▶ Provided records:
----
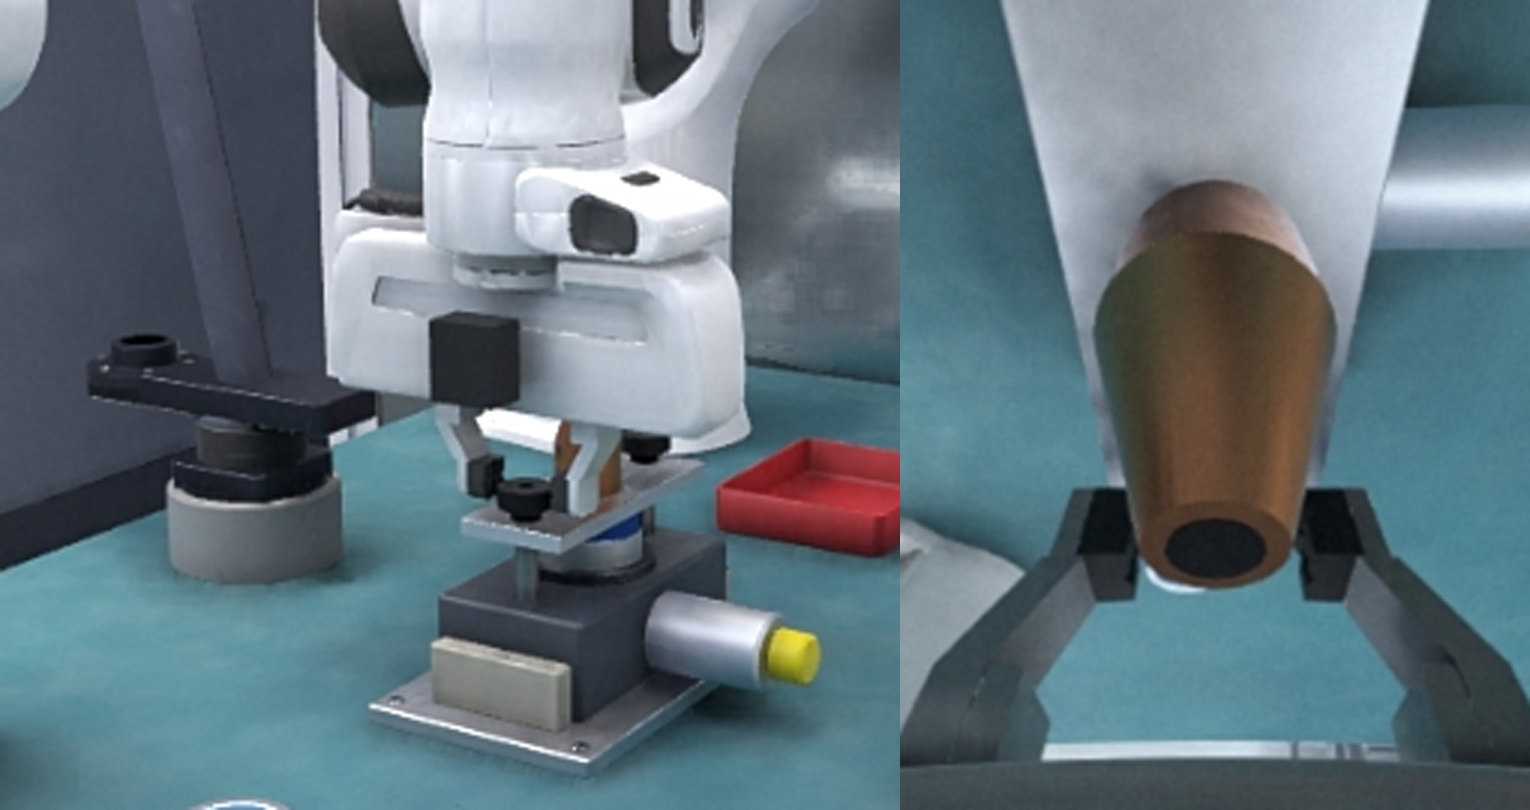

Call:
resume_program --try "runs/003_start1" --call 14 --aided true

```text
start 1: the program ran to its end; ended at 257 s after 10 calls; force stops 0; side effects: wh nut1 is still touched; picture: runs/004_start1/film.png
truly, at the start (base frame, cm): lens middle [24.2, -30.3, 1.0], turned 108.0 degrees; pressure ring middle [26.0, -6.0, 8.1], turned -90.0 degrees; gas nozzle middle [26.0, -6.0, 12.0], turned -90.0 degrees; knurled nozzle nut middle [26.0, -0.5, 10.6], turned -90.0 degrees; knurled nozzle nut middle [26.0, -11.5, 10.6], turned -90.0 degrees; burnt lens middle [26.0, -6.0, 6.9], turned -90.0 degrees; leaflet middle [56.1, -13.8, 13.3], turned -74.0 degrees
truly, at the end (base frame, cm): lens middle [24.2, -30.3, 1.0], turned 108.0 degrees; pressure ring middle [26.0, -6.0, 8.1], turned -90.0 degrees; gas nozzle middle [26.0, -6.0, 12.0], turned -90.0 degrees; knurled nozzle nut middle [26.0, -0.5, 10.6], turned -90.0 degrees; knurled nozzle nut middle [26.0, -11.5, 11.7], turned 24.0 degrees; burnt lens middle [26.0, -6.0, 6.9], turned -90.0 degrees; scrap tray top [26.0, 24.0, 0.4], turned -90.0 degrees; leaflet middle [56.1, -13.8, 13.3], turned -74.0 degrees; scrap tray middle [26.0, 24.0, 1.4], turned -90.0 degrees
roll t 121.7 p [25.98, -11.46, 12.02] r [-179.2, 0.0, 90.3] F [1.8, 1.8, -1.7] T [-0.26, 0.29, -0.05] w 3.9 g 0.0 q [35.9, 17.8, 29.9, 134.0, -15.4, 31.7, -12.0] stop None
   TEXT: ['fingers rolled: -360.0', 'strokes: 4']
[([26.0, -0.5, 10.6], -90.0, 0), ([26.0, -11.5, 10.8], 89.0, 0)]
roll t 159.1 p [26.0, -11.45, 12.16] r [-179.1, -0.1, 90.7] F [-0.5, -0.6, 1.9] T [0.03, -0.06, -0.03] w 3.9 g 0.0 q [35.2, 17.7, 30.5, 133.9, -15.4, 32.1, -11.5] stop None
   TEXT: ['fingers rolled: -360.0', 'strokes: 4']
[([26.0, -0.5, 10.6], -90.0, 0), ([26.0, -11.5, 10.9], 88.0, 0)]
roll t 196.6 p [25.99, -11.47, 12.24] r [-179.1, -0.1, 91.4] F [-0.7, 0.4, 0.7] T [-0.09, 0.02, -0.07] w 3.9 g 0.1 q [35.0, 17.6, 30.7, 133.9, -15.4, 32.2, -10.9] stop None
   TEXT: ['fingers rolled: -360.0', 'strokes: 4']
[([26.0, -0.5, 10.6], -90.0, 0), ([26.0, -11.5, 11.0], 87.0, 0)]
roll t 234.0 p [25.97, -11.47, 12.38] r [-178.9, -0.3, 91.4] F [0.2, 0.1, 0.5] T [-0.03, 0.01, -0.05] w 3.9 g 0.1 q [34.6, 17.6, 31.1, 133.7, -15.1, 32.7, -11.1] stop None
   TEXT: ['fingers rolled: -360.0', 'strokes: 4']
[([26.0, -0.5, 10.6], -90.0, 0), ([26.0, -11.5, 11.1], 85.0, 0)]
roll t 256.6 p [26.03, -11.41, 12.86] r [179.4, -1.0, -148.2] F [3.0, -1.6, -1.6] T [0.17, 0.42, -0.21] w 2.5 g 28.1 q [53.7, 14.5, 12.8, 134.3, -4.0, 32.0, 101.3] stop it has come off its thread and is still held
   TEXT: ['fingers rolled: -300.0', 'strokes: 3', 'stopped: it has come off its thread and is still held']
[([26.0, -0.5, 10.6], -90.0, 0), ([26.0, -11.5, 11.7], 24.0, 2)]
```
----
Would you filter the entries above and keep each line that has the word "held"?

roll t 256.6 p [26.03, -11.41, 12.86] r [179.4, -1.0, -148.2] F [3.0, -1.6, -1.6] T [0.17, 0.42, -0.21] w 2.5 g 28.1 q [53.7, 14.5, 12.8, 134.3, -4.0, 32.0, 101.3] stop it has come off its thread and is still held
   TEXT: ['fingers rolled: -300.0', 'strokes: 3', 'stopped: it has come off its thread and is still held']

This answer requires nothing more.